Biden gets criticism for Afghanistan, but look at what he inherited. Trump undermined the legitimate Afghan government by holding private talks with the Taliban to determine the future of Afghanistan after the American withdrawal. Trump promised and secured the release of 5,000 Taliban terrorists over the objections of the Afghan government, including more than 150 that were on death row, and 44 who were involved in high profile attacks against US forces, including the deadliest attack of the entire occupation. Trump then committed to a withdrawal date about 100 days after he knew he’d be out of office, presumably hoping Biden’s first 100 days would be consumed by the withdrawal. Then days after losing the 2020 election, Trump announced that before he left office he would draw our troop presence in Afghanistan to its lowest since the conflict began. This was met with so much opposition that Congress—including the Republican-controlled Senate—passed the National Defense Authorization Act, which in part barred the Pentagon from removing any troops from Afghanistan before Biden’s inauguration. Trump vetoed the bill, Congress easily overrode that veto, then five days before leaving office, Trump violated the Act by illegally withdrawing the troops anyway. Biden was able to successfully delay the withdrawal by four months, and despite one terrorist attack that originated from outside the country, 2021 saw the third fewest American casualties of any year in the conflict, surpassed only by 2020 (when all operations essentially ended in February because of the pandemic) and 2001 (when we were only there for three months). How could any reasonable person have expected our withdrawal to go this well following Trump’s deliberate sabotage of our operations there?
Another thing Biden gets criticized for is high gas prices. But look at the background on that. In April 2020, at the beginning of the pandemic lockdowns, with gas prices at their lowest of his presidency (but still higher than the lowest under Obama), Trump declared that low gas prices were bad for America and promised to work to increase them.

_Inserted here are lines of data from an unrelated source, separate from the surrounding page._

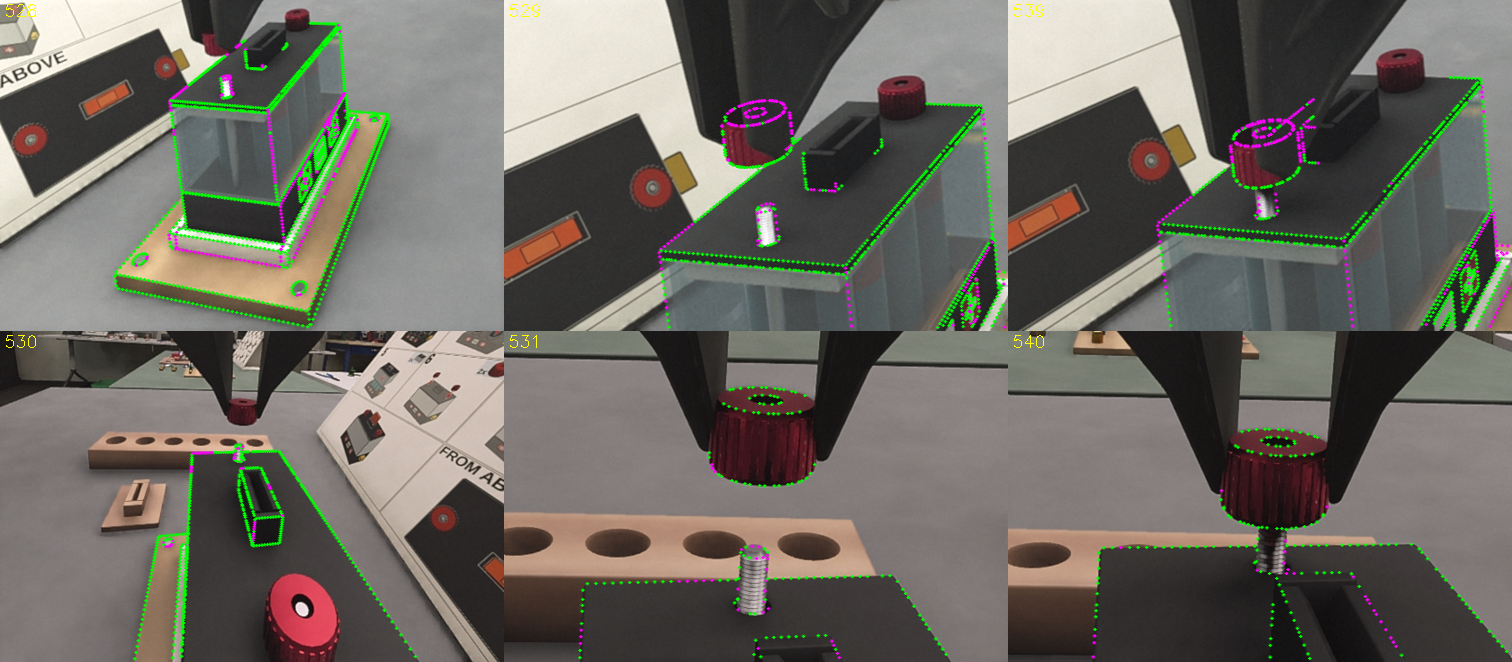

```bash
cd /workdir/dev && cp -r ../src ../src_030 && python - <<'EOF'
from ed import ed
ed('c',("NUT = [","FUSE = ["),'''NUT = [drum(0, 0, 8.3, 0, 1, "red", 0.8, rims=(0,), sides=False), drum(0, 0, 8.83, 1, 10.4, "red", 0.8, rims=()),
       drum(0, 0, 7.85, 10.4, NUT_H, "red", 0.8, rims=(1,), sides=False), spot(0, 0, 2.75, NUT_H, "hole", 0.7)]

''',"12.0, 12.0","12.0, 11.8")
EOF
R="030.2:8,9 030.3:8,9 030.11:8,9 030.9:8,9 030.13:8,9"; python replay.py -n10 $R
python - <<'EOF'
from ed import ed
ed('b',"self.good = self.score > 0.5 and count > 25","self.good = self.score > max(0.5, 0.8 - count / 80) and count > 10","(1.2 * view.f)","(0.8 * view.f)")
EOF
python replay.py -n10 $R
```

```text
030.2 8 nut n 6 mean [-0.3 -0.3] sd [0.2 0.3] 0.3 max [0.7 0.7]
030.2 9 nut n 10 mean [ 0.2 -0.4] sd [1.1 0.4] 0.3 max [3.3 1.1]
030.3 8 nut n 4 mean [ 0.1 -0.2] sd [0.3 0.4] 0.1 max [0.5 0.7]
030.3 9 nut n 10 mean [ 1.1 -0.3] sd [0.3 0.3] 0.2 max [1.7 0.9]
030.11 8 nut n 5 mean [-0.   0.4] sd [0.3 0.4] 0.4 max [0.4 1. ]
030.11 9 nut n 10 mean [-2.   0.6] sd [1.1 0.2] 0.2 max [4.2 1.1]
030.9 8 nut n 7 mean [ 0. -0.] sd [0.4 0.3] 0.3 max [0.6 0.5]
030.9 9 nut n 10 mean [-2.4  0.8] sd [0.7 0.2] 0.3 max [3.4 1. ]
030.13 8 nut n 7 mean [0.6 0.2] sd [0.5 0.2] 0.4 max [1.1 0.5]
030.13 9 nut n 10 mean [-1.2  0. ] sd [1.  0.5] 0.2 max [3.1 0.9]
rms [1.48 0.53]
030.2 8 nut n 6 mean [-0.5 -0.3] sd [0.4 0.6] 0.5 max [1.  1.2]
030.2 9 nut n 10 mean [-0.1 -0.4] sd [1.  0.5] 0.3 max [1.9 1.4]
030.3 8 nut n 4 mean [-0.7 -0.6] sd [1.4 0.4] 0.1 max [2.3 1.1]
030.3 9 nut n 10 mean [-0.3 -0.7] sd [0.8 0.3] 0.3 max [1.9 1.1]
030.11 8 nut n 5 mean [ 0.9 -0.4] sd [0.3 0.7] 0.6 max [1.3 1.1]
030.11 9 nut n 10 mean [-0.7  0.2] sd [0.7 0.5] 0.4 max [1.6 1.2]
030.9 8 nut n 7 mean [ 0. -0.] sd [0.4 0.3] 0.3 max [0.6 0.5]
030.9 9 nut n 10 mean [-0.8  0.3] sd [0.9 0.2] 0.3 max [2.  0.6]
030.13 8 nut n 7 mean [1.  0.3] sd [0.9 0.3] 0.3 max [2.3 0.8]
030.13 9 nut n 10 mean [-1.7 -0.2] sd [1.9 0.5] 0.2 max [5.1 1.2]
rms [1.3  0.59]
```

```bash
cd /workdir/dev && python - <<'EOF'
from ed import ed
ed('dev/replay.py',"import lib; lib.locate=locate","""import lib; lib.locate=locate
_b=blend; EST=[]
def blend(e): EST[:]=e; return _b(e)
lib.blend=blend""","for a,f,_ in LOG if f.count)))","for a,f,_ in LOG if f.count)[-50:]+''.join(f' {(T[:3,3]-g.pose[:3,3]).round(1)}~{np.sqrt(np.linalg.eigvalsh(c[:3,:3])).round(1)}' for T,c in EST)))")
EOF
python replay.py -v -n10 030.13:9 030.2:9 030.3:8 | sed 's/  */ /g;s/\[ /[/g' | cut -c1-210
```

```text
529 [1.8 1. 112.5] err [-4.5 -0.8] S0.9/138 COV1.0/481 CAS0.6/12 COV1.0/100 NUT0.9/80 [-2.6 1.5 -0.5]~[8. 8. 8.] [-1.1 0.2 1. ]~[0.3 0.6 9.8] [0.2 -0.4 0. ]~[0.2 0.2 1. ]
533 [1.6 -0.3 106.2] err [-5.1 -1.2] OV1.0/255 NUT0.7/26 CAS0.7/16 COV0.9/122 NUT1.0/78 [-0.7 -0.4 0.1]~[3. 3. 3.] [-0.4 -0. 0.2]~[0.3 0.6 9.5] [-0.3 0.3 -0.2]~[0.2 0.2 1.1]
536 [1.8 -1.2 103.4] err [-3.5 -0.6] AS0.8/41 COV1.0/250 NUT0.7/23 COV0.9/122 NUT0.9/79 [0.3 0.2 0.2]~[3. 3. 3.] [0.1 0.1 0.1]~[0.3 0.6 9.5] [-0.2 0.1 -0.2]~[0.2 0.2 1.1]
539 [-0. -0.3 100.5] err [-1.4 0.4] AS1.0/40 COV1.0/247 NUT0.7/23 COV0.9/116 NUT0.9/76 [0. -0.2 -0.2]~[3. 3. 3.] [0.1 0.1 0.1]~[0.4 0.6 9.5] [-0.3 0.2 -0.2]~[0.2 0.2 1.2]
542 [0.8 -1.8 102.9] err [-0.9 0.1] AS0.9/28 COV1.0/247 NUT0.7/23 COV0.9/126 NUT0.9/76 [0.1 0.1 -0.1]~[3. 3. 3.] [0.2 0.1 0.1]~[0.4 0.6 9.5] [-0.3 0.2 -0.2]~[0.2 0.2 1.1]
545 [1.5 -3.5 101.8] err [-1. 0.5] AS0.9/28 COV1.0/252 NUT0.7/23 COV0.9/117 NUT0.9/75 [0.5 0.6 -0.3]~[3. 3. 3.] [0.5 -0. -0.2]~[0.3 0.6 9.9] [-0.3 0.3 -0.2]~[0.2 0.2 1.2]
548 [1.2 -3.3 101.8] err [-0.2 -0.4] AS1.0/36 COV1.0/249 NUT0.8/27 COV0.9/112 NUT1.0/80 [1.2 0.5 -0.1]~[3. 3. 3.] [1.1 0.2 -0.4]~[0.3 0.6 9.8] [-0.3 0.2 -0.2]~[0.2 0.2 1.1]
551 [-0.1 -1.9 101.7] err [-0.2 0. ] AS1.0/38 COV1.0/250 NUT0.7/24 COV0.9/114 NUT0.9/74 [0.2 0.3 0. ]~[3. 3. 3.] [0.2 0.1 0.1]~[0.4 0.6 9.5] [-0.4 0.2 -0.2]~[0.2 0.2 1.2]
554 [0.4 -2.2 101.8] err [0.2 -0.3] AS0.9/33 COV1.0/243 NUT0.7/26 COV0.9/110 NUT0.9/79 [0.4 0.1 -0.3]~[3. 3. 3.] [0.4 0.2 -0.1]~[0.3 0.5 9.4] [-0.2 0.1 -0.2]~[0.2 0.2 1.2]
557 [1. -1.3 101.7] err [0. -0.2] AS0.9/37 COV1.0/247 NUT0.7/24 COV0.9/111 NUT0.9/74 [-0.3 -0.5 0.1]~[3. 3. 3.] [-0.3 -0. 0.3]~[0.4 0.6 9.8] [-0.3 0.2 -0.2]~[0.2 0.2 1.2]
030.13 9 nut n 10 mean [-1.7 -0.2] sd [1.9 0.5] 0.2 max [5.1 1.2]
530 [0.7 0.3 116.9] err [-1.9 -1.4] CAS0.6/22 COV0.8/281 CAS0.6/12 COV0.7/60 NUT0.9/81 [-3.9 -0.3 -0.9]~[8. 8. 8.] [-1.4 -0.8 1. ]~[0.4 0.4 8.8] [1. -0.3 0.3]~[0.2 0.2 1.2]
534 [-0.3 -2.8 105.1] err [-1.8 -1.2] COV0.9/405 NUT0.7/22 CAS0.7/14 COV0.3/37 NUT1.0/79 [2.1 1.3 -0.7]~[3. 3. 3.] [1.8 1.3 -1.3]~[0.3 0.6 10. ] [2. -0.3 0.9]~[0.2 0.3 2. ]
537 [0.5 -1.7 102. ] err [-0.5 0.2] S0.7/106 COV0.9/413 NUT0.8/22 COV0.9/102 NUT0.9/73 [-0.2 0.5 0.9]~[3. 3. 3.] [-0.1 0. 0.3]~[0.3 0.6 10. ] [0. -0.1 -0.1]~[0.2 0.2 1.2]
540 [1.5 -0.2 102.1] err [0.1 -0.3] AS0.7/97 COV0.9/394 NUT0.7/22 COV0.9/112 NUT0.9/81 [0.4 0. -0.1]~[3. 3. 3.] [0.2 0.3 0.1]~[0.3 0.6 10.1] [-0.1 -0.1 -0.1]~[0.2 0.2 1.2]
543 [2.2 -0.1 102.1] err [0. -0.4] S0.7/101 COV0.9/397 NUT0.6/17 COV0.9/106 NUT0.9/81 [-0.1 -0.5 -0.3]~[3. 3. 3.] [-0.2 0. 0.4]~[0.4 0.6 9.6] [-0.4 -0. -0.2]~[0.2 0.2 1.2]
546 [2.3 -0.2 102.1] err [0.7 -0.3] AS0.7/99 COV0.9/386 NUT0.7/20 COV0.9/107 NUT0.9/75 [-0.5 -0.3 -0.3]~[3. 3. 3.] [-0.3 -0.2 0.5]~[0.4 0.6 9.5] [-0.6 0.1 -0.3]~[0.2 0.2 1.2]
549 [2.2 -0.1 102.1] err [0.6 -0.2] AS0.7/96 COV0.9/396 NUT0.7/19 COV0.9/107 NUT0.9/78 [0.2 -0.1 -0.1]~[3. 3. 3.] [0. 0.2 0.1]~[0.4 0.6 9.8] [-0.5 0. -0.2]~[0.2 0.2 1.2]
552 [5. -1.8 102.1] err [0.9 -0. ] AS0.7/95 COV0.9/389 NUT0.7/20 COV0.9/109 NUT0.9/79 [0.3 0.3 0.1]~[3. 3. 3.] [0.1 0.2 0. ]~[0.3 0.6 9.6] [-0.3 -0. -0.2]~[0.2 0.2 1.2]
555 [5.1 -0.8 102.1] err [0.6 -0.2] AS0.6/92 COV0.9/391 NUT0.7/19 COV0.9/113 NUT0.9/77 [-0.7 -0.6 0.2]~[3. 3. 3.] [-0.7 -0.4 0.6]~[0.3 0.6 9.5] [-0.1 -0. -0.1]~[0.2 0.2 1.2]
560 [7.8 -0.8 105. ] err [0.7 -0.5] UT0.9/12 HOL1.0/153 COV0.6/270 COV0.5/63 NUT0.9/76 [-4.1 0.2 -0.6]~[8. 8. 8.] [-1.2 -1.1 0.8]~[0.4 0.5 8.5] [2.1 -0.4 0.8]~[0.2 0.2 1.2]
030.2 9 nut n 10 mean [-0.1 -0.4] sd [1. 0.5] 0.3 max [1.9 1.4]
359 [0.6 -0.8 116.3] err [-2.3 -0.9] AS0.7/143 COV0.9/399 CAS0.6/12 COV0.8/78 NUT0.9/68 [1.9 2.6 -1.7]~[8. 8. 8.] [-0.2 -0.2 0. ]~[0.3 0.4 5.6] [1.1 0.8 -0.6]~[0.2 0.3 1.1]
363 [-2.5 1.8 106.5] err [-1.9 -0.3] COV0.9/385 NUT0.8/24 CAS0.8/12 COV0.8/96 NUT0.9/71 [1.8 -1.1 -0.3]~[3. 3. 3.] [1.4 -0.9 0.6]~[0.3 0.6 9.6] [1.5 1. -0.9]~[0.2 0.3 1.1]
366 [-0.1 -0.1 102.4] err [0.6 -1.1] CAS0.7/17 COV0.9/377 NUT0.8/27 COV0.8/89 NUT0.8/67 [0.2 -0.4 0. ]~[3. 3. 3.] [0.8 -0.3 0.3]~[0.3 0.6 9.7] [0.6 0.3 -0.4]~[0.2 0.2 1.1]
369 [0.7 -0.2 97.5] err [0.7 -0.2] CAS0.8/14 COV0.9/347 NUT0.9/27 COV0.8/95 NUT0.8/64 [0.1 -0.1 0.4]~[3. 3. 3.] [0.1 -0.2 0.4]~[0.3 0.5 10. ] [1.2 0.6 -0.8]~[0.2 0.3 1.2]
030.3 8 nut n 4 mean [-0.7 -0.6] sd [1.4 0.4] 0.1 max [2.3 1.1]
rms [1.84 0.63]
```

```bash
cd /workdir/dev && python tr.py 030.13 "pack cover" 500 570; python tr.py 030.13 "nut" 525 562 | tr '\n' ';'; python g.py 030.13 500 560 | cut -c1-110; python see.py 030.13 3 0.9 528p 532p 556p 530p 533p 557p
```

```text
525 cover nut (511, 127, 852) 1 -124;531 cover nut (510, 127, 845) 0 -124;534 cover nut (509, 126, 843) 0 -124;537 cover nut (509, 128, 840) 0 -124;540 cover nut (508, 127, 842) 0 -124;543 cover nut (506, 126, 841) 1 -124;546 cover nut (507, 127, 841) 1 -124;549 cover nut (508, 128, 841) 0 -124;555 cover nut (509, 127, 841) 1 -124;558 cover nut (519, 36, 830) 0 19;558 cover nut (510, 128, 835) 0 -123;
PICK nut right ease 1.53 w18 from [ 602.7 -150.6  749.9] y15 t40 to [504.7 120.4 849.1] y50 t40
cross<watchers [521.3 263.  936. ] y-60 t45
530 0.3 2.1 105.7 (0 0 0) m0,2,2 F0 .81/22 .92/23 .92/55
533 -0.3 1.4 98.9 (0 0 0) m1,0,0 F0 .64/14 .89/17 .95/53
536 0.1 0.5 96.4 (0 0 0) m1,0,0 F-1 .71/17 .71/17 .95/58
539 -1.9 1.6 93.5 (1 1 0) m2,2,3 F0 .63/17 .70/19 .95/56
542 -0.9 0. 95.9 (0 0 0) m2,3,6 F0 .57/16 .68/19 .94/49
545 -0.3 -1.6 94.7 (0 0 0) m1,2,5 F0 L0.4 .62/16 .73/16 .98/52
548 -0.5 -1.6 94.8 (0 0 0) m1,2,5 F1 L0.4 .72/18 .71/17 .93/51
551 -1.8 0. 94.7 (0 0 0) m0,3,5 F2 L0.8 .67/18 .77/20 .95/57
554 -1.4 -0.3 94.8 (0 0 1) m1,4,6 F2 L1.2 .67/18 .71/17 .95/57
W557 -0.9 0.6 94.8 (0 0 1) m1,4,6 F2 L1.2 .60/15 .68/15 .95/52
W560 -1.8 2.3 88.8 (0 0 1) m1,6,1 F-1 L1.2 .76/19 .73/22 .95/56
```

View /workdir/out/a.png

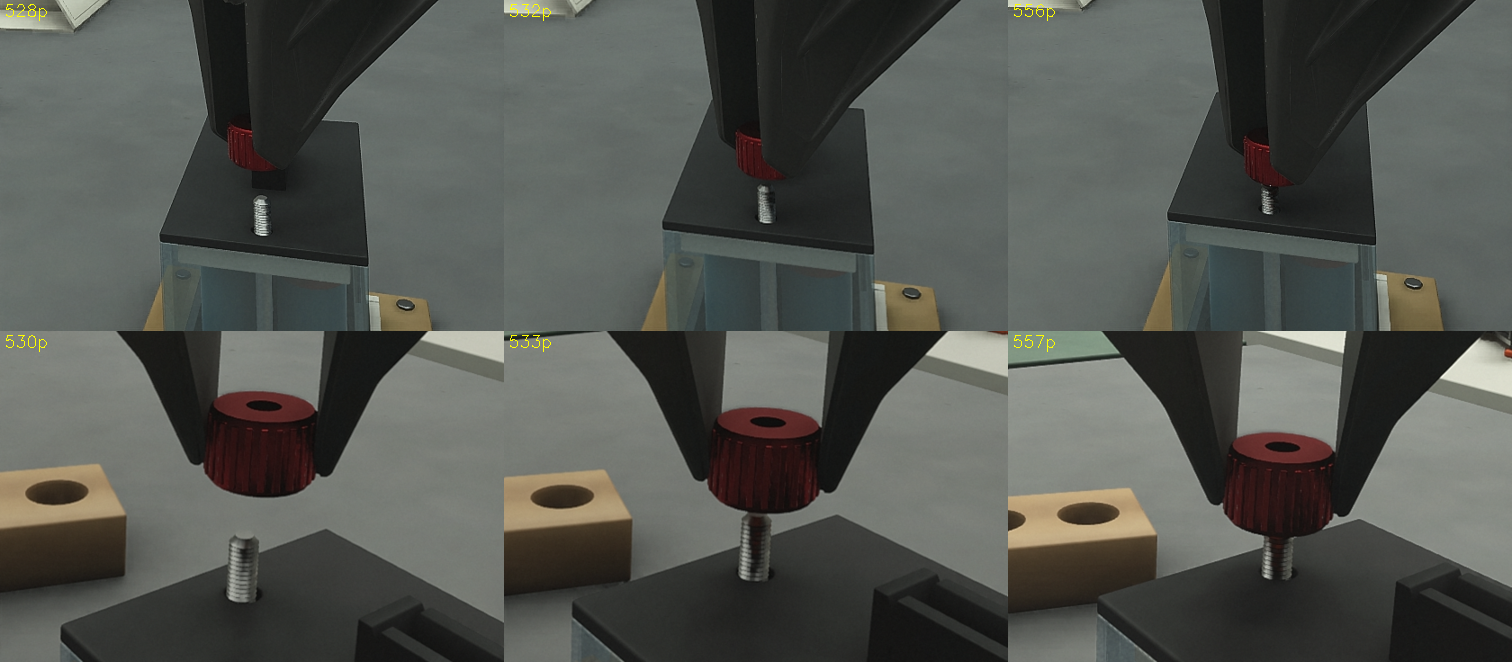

He threatened to withhold the sale of arms to Saudi Arabia if OPEC—the world’s largest oil producer—didn’t agree to to slash production by 25% for two years to drive up prices. The resulting global oil shortage drove America’s average gas price up by 52% over the next year, landing them on par with prices before the pandemic, despite the continuing lockdowns. One might expect that once the country started to reopen under Biden that prices would rise even faster. But instead, over the next ten months, prices only increased by 22%—rising about half as fast as before Biden’s stimulus went into effect. And despite the Russian invasion of Ukraine causing prices to briefly rise again, the average price per gallon still peaked below the all-time record set in 2008.
In short, by virtue of following the worst President in modern history, Biden inherited a cluster of mistakes and messes like no President has ever had to manage before. And despite a divided Senate and his predecessor’s intentional sabotage, Biden oversaw the fastest economic recovery in history, passed landmark legislation, and ended America’s longest war while cutting Trump’s record deficit in half. And he did it all during the same pandemic the former guy blamed for his own failures.